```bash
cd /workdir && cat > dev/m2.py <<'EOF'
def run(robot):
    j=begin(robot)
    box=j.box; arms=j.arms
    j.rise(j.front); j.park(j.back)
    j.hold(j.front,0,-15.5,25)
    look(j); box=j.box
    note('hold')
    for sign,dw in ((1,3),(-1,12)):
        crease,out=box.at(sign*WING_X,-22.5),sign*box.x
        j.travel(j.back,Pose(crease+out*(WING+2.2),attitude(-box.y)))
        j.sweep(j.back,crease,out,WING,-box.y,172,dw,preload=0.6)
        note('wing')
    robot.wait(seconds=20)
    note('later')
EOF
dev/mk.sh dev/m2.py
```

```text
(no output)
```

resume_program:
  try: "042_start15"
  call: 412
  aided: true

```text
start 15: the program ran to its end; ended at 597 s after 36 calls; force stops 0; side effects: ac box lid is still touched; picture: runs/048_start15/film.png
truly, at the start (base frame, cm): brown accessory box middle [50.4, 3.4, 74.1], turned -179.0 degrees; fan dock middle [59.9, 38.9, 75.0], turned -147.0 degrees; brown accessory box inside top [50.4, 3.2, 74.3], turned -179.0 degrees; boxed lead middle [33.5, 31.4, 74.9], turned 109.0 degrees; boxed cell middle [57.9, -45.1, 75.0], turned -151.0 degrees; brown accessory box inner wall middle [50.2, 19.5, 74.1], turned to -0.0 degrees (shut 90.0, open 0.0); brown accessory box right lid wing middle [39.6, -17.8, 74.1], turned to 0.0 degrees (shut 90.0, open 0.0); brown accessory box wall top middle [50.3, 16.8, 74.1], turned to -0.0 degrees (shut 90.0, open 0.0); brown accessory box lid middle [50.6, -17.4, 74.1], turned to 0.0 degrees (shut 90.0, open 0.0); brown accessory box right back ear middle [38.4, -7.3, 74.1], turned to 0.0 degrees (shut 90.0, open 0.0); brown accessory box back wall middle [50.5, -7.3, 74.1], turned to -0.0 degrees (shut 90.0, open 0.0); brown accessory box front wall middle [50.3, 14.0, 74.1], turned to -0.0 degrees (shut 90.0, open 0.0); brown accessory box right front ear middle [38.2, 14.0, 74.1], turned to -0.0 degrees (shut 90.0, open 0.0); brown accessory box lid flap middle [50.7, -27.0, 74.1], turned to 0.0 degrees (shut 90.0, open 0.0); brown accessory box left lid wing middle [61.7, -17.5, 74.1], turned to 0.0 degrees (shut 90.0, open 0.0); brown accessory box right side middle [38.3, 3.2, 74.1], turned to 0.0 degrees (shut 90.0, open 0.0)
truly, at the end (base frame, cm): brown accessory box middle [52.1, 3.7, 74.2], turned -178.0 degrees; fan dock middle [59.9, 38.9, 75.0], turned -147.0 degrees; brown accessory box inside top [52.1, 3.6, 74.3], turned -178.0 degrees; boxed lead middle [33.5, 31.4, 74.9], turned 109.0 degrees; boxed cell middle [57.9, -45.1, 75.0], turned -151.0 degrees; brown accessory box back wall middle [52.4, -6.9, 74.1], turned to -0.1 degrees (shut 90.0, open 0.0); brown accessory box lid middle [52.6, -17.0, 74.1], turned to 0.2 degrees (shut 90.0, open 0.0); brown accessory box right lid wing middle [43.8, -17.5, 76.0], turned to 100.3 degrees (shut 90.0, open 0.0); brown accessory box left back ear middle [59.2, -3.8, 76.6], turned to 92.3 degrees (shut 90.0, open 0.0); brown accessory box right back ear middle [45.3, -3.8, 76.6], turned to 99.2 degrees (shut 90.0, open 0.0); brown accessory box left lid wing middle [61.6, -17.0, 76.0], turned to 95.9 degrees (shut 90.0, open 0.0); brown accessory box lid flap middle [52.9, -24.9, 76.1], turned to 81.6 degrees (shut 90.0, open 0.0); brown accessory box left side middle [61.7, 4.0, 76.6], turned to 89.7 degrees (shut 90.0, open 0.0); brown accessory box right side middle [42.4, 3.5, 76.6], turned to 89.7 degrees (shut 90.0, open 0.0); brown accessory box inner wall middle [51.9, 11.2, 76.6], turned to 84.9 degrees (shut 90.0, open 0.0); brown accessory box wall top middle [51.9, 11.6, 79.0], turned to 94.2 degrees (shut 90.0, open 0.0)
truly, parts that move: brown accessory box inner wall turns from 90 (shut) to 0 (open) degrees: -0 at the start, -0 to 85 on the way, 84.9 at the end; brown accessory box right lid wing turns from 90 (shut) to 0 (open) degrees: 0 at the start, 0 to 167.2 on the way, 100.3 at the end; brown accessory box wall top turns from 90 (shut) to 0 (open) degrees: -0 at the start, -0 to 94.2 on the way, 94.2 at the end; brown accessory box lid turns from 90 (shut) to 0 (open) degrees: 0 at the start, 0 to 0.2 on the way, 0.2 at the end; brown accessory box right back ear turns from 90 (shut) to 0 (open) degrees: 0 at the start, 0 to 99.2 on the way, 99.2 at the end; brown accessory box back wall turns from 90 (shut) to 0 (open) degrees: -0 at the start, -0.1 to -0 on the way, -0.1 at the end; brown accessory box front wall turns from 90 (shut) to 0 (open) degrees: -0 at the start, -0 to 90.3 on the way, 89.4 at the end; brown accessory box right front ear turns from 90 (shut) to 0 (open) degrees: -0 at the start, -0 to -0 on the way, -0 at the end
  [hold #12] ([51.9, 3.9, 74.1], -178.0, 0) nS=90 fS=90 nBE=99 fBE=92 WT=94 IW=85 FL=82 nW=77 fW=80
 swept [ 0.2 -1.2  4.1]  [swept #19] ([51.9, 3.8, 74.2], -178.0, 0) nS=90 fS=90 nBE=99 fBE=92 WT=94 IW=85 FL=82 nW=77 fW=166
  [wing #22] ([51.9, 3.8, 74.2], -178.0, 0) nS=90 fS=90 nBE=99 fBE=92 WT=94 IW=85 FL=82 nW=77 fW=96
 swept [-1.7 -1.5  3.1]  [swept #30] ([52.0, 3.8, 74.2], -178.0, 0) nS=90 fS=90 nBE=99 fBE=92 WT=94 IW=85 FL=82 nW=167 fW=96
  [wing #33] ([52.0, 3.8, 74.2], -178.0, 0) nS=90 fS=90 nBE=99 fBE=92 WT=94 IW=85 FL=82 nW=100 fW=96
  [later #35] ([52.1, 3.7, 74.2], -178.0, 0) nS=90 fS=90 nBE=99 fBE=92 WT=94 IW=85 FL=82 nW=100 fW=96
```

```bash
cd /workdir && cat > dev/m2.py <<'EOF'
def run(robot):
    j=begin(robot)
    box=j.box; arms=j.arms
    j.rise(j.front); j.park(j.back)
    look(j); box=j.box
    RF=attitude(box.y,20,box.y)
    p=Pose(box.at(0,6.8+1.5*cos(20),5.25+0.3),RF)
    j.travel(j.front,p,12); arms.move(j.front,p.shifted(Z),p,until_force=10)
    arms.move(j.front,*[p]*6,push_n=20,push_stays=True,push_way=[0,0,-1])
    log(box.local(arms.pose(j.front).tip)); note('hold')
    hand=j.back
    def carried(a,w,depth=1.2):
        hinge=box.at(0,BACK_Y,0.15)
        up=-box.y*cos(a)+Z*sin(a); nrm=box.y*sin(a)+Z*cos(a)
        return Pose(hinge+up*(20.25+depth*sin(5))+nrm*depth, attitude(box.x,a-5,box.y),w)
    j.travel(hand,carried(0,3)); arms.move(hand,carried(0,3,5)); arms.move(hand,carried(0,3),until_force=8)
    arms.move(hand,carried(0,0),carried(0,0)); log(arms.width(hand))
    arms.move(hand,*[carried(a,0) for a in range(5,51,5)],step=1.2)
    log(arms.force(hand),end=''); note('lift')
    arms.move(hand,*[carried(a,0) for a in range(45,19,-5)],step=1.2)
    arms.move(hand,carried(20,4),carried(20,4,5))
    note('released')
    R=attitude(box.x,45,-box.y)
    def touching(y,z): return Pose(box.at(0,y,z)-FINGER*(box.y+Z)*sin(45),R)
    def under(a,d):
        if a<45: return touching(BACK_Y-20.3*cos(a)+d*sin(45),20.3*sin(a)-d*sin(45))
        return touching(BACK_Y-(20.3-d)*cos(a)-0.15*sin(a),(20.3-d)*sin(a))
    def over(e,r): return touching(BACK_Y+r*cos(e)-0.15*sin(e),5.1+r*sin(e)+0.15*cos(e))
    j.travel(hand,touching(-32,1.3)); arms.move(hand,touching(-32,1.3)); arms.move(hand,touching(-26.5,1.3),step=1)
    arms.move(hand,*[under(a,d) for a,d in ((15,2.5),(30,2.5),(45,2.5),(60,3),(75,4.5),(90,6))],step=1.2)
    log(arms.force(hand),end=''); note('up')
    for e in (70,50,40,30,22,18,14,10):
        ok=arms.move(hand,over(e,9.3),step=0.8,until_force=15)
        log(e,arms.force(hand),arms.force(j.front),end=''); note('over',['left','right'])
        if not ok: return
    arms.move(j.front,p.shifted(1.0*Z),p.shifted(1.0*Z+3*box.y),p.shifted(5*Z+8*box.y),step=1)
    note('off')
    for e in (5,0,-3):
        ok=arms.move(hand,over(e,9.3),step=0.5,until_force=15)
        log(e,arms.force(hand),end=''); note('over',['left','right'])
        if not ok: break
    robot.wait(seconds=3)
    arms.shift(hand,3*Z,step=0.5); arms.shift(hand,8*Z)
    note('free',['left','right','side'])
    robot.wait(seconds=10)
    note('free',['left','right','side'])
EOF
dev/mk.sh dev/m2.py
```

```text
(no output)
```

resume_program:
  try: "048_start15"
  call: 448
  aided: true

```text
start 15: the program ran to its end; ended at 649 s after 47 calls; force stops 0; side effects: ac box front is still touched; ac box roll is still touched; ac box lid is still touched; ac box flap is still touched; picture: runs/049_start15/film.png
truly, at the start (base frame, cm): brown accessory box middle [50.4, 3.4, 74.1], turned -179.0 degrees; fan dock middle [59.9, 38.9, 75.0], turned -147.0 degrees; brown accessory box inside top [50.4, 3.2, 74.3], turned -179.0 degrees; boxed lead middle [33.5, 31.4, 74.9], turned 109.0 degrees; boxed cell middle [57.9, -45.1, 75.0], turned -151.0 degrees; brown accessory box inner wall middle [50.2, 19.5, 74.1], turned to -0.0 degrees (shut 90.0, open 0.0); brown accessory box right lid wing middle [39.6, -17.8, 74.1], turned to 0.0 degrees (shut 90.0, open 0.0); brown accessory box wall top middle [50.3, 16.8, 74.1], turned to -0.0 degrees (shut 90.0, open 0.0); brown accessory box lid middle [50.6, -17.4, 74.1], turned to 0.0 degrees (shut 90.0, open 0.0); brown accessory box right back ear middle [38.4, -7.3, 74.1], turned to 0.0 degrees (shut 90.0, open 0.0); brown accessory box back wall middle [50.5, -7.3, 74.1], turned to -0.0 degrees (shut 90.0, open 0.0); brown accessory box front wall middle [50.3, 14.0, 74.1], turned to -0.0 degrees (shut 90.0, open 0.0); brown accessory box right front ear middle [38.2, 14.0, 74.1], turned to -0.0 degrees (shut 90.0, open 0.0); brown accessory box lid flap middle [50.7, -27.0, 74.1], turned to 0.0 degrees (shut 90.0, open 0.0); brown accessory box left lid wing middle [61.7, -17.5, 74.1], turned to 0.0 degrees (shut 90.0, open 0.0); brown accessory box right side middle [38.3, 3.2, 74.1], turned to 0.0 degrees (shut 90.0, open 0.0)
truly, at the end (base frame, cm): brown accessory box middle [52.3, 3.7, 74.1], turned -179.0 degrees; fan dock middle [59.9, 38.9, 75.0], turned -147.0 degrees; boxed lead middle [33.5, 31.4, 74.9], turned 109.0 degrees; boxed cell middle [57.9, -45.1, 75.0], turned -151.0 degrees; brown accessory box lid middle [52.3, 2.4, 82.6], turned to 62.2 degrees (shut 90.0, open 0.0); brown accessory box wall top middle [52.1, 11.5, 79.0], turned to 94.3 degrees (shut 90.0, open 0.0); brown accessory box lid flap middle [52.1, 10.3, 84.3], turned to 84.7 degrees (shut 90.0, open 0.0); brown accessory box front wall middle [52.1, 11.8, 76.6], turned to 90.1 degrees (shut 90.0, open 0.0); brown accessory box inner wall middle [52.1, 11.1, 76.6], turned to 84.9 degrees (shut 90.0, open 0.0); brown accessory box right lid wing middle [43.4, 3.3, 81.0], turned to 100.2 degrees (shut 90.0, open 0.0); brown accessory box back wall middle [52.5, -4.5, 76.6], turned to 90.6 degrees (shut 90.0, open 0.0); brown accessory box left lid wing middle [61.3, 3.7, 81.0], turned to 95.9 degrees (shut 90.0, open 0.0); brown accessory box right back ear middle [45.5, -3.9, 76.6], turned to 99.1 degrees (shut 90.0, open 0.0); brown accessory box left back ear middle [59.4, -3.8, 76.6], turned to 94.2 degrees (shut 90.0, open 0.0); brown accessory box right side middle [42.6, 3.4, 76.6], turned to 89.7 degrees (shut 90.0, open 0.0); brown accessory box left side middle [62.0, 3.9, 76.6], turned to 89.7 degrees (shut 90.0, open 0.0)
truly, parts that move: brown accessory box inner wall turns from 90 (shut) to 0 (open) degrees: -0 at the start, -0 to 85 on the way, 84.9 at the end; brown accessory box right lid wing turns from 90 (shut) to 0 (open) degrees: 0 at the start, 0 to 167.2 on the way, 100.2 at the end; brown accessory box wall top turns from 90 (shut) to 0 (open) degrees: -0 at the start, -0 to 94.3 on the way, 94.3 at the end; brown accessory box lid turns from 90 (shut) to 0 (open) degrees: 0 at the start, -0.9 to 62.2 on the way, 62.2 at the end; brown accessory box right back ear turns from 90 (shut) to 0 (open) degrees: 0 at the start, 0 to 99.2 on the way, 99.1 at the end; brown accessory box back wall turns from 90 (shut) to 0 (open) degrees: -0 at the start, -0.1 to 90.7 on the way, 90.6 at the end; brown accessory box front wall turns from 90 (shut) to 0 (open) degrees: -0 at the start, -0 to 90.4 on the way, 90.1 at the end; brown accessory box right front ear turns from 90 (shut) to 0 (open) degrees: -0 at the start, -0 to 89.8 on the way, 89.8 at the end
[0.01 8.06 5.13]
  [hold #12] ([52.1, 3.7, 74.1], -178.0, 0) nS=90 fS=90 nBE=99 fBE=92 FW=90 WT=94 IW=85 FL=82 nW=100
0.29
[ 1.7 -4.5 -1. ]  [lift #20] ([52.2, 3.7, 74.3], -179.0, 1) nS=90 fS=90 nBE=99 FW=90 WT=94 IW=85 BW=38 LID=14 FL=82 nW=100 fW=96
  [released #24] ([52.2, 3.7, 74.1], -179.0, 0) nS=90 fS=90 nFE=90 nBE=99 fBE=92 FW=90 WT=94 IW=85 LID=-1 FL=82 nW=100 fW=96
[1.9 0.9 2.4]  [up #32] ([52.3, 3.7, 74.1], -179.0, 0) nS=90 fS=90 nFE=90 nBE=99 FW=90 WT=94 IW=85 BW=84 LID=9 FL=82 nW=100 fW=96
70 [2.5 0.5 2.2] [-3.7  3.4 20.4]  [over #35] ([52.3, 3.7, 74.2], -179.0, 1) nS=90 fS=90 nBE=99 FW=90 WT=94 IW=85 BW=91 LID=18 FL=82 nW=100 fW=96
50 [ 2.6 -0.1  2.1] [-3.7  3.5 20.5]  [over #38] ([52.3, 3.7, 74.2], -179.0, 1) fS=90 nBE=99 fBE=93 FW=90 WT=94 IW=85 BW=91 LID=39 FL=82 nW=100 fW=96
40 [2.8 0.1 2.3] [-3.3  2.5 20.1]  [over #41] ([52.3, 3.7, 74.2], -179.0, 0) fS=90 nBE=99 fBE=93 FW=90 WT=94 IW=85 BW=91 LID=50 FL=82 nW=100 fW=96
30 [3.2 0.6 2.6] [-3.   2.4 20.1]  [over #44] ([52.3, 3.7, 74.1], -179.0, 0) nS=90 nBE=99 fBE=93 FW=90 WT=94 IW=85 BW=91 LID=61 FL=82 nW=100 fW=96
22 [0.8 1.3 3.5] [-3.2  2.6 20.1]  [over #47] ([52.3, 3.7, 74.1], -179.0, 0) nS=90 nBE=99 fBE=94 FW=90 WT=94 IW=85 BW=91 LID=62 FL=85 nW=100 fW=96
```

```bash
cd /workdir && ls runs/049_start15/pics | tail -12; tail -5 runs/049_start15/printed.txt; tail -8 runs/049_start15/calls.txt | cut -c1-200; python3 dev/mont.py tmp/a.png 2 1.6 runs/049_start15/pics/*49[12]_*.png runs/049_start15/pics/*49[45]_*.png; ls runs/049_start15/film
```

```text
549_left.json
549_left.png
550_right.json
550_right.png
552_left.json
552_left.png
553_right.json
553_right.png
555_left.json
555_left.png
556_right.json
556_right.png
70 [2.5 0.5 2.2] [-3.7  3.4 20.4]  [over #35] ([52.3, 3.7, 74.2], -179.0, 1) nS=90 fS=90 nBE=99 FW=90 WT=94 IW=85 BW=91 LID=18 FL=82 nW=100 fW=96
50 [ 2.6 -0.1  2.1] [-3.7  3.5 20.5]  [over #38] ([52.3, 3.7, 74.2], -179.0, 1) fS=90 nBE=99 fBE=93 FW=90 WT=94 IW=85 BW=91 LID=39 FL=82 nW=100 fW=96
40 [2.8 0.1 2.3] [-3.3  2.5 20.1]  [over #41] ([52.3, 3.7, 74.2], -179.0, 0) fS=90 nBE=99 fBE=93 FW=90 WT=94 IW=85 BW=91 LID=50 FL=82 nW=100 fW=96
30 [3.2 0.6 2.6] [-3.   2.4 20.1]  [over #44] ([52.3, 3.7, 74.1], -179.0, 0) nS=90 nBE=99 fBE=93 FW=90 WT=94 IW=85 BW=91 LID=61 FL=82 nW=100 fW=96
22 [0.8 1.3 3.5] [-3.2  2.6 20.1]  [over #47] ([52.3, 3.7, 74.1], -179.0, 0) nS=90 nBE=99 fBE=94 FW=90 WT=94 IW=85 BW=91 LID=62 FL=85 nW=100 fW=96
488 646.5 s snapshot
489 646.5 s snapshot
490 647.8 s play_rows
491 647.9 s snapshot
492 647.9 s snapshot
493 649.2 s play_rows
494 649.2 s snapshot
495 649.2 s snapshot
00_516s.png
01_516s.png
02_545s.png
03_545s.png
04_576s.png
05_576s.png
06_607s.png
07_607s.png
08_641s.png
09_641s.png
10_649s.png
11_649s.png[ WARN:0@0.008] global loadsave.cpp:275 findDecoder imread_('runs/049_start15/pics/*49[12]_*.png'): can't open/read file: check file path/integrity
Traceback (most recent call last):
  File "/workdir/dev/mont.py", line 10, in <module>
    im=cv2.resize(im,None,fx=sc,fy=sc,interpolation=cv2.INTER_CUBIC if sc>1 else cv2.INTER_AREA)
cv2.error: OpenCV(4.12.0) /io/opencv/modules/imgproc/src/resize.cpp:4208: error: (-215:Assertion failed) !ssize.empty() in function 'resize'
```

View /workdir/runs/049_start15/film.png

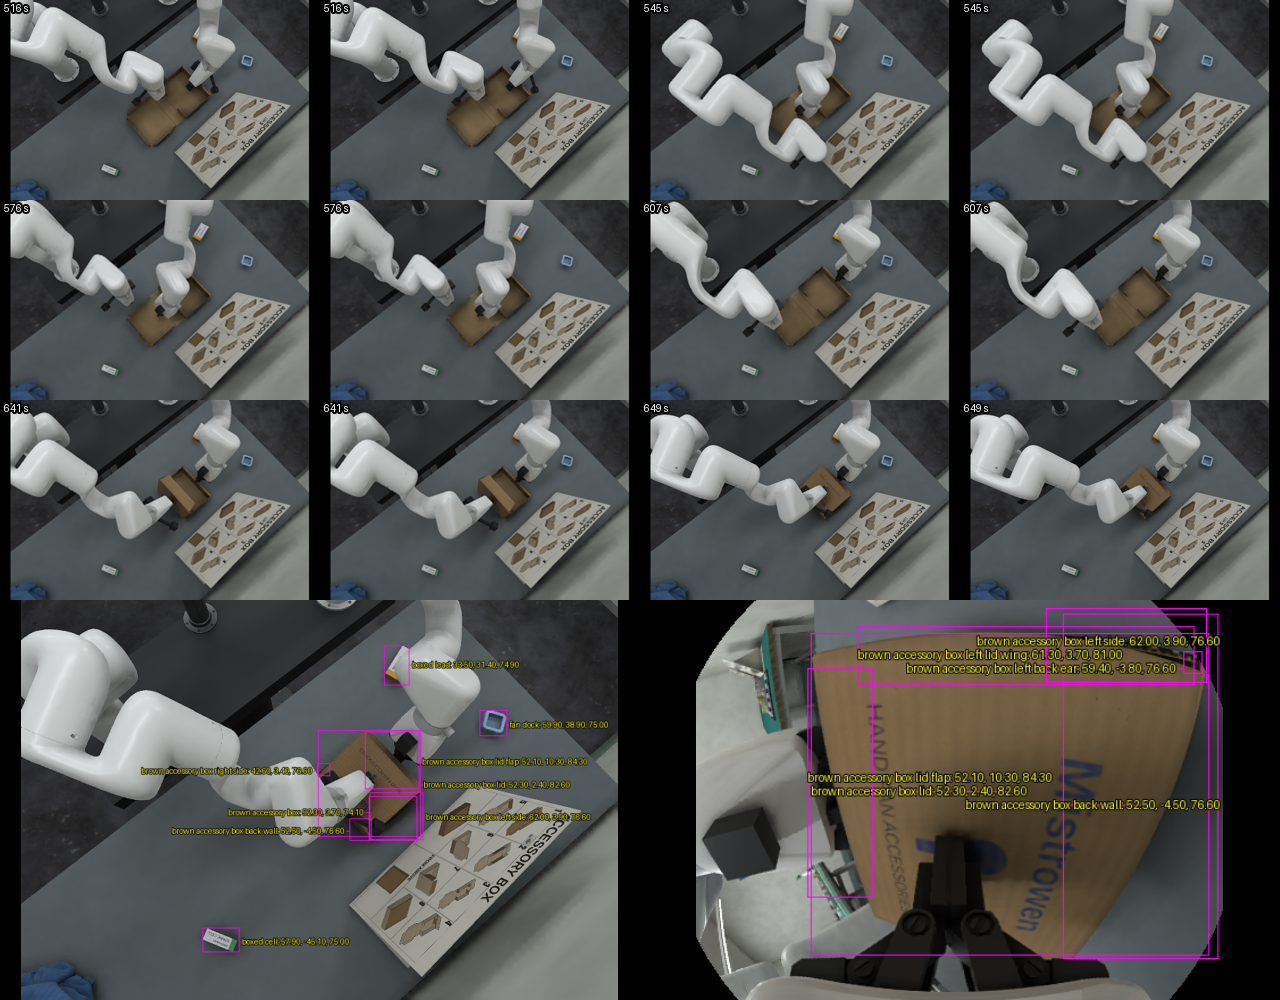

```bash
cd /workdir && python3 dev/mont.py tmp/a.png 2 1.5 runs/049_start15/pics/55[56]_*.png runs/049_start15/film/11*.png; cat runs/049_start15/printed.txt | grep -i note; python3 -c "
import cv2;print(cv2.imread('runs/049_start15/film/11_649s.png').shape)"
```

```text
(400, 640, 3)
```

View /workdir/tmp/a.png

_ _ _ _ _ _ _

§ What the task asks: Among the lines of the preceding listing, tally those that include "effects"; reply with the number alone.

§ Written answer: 2